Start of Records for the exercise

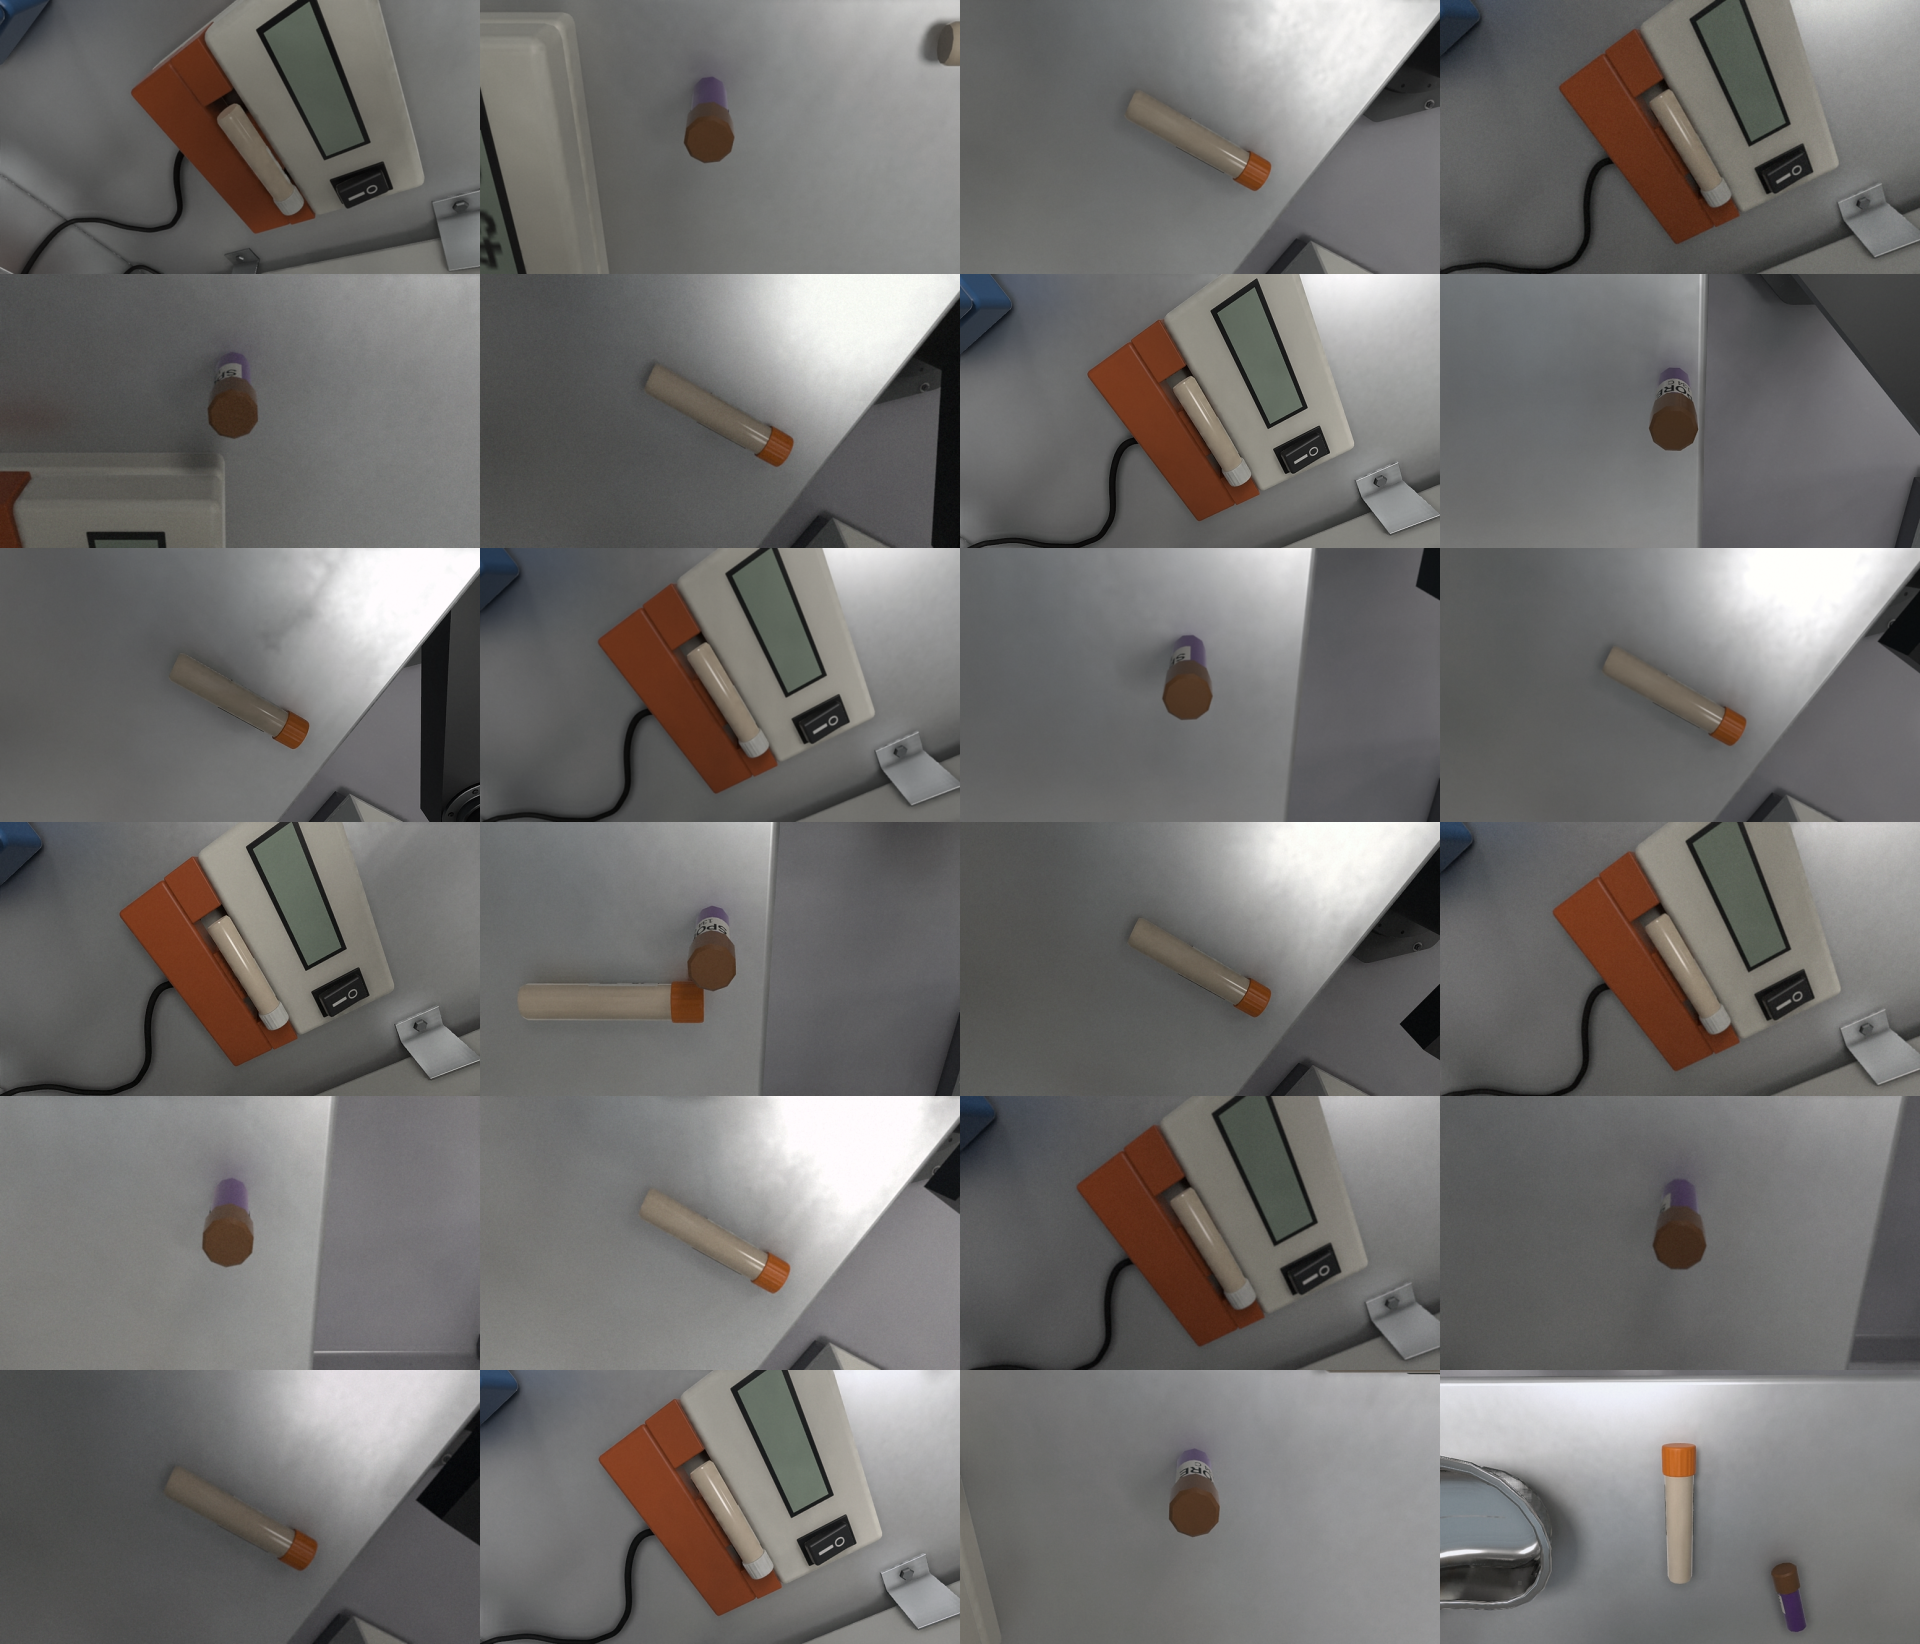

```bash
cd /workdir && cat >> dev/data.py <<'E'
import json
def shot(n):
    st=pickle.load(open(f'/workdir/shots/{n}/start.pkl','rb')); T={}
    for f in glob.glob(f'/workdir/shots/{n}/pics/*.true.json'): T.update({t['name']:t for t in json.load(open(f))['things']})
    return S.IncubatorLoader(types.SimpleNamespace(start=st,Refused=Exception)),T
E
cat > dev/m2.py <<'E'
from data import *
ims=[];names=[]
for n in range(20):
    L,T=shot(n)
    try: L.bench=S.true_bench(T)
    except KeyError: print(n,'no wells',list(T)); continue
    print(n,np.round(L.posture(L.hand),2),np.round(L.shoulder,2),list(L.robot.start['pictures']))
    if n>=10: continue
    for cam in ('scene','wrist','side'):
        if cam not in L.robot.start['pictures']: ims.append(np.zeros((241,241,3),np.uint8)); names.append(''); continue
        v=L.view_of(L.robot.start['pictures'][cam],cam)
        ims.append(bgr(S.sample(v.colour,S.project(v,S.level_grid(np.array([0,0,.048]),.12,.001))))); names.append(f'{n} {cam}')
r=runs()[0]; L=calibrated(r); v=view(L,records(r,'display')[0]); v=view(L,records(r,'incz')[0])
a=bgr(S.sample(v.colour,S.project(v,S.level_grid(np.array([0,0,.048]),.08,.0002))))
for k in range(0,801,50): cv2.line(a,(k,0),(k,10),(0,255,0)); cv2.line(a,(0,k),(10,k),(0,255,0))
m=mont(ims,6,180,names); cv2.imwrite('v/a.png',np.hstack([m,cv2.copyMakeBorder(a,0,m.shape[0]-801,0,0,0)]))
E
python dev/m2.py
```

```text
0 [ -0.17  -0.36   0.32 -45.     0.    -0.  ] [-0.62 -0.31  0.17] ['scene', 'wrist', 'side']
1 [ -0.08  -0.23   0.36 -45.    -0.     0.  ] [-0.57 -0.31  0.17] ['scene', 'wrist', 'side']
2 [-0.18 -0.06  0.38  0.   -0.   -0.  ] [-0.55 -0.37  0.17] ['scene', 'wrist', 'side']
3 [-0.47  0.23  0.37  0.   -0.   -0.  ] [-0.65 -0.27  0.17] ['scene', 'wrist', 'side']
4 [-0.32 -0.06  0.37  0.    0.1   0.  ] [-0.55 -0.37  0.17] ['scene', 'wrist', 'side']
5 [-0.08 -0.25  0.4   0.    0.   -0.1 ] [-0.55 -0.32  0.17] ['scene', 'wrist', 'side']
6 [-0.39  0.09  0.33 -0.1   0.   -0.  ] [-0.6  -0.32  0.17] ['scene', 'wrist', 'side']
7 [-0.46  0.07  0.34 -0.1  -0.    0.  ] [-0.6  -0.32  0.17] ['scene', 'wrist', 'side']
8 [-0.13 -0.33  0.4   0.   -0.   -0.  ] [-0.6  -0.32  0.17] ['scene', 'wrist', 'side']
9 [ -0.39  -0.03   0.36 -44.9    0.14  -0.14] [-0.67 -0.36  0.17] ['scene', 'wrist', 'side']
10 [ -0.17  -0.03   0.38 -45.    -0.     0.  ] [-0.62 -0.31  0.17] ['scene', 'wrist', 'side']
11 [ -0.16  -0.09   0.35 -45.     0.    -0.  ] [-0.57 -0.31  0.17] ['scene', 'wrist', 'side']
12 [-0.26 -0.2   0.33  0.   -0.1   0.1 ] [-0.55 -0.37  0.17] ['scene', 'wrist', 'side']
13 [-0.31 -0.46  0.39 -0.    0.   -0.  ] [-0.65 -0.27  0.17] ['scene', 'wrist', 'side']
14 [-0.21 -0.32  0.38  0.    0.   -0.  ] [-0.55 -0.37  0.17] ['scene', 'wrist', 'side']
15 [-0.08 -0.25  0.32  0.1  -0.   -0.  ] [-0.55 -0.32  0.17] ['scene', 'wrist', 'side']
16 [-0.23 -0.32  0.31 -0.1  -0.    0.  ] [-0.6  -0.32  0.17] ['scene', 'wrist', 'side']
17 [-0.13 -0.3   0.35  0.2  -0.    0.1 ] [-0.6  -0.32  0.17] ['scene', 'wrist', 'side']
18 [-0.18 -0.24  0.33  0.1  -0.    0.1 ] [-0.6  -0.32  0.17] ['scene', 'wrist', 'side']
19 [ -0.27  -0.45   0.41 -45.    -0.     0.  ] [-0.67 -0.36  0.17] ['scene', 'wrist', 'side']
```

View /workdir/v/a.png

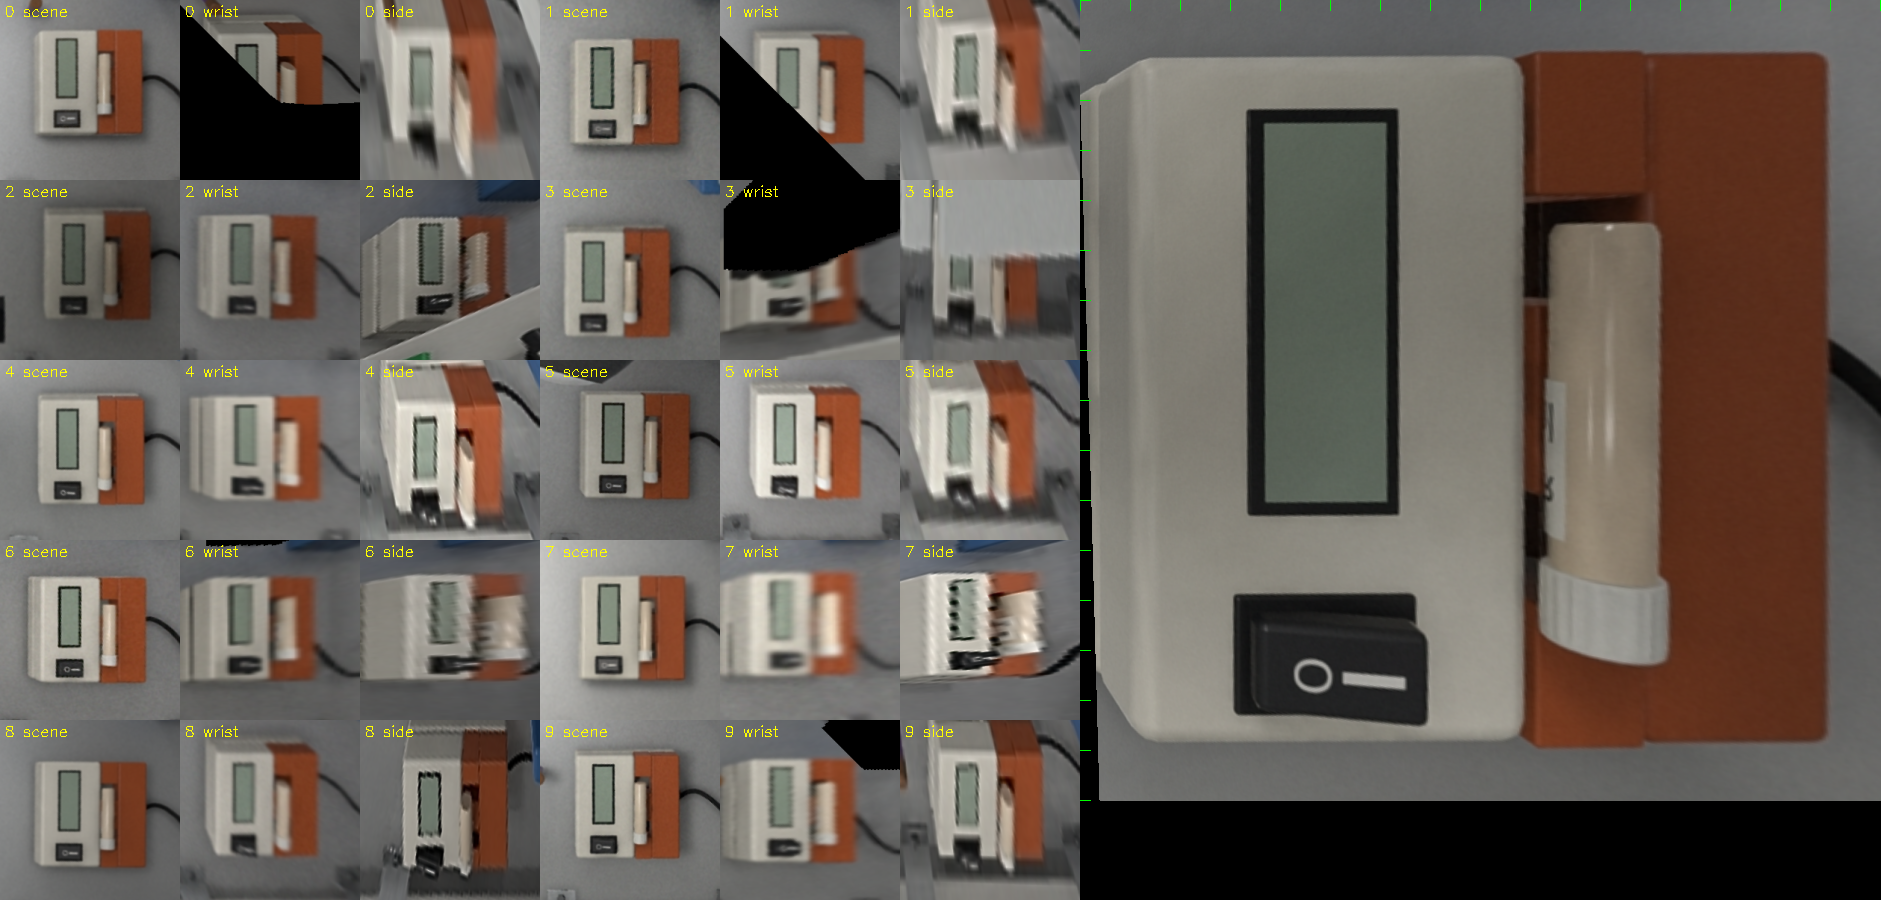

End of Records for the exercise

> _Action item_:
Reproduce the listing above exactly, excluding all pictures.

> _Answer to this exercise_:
```bash
cd /workdir && cat >> dev/data.py <<'E'
import json
def shot(n):
    st=pickle.load(open(f'/workdir/shots/{n}/start.pkl','rb')); T={}
    for f in glob.glob(f'/workdir/shots/{n}/pics/*.true.json'): T.update({t['name']:t for t in json.load(open(f))['things']})
    return S.IncubatorLoader(types.SimpleNamespace(start=st,Refused=Exception)),T
E
cat > dev/m2.py <<'E'
from data import *
ims=[];names=[]
for n in range(20):
    L,T=shot(n)
    try: L.bench=S.true_bench(T)
    except KeyError: print(n,'no wells',list(T)); continue
    print(n,np.round(L.posture(L.hand),2),np.round(L.shoulder,2),list(L.robot.start['pictures']))
    if n>=10: continue
    for cam in ('scene','wrist','side'):
        if cam not in L.robot.start['pictures']: ims.append(np.zeros((241,241,3),np.uint8)); names.append(''); continue
        v=L.view_of(L.robot.start['pictures'][cam],cam)
        ims.append(bgr(S.sample(v.colour,S.project(v,S.level_grid(np.array([0,0,.048]),.12,.001))))); names.append(f'{n} {cam}')
r=runs()[0]; L=calibrated(r); v=view(L,records(r,'display')[0]); v=view(L,records(r,'incz')[0])
a=bgr(S.sample(v.colour,S.project(v,S.level_grid(np.array([0,0,.048]),.08,.0002))))
for k in range(0,801,50): cv2.line(a,(k,0),(k,10),(0,255,0)); cv2.line(a,(0,k),(10,k),(0,255,0))
m=mont(ims,6,180,names); cv2.imwrite('v/a.png',np.hstack([m,cv2.copyMakeBorder(a,0,m.shape[0]-801,0,0,0)]))
E
python dev/m2.py
```

```text
0 [ -0.17  -0.36   0.32 -45.     0.    -0.  ] [-0.62 -0.31  0.17] ['scene', 'wrist', 'side']
1 [ -0.08  -0.23   0.36 -45.    -0.     0.  ] [-0.57 -0.31  0.17] ['scene', 'wrist', 'side']
2 [-0.18 -0.06  0.38  0.   -0.   -0.  ] [-0.55 -0.37  0.17] ['scene', 'wrist', 'side']
3 [-0.47  0.23  0.37  0.   -0.   -0.  ] [-0.65 -0.27  0.17] ['scene', 'wrist', 'side']
4 [-0.32 -0.06  0.37  0.    0.1   0.  ] [-0.55 -0.37  0.17] ['scene', 'wrist', 'side']
5 [-0.08 -0.25  0.4   0.    0.   -0.1 ] [-0.55 -0.32  0.17] ['scene', 'wrist', 'side']
6 [-0.39  0.09  0.33 -0.1   0.   -0.  ] [-0.6  -0.32  0.17] ['scene', 'wrist', 'side']
7 [-0.46  0.07  0.34 -0.1  -0.    0.  ] [-0.6  -0.32  0.17] ['scene', 'wrist', 'side']
8 [-0.13 -0.33  0.4   0.   -0.   -0.  ] [-0.6  -0.32  0.17] ['scene', 'wrist', 'side']
9 [ -0.39  -0.03   0.36 -44.9    0.14  -0.14] [-0.67 -0.36  0.17] ['scene', 'wrist', 'side']
10 [ -0.17  -0.03   0.38 -45.    -0.     0.  ] [-0.62 -0.31  0.17] ['scene', 'wrist', 'side']
11 [ -0.16  -0.09   0.35 -45.     0.    -0.  ] [-0.57 -0.31  0.17] ['scene', 'wrist', 'side']
12 [-0.26 -0.2   0.33  0.   -0.1   0.1 ] [-0.55 -0.37  0.17] ['scene', 'wrist', 'side']
13 [-0.31 -0.46  0.39 -0.    0.   -0.  ] [-0.65 -0.27  0.17] ['scene', 'wrist', 'side']
14 [-0.21 -0.32  0.38  0.    0.   -0.  ] [-0.55 -0.37  0.17] ['scene', 'wrist', 'side']
15 [-0.08 -0.25  0.32  0.1  -0.   -0.  ] [-0.55 -0.32  0.17] ['scene', 'wrist', 'side']
16 [-0.23 -0.32  0.31 -0.1  -0.    0.  ] [-0.6  -0.32  0.17] ['scene', 'wrist', 'side']
17 [-0.13 -0.3   0.35  0.2  -0.    0.1 ] [-0.6  -0.32  0.17] ['scene', 'wrist', 'side']
18 [-0.18 -0.24  0.33  0.1  -0.    0.1 ] [-0.6  -0.32  0.17] ['scene', 'wrist', 'side']
19 [ -0.27  -0.45   0.41 -45.    -0.     0.  ] [-0.67 -0.36  0.17] ['scene', 'wrist', 'side']
```

View /workdir/v/a.png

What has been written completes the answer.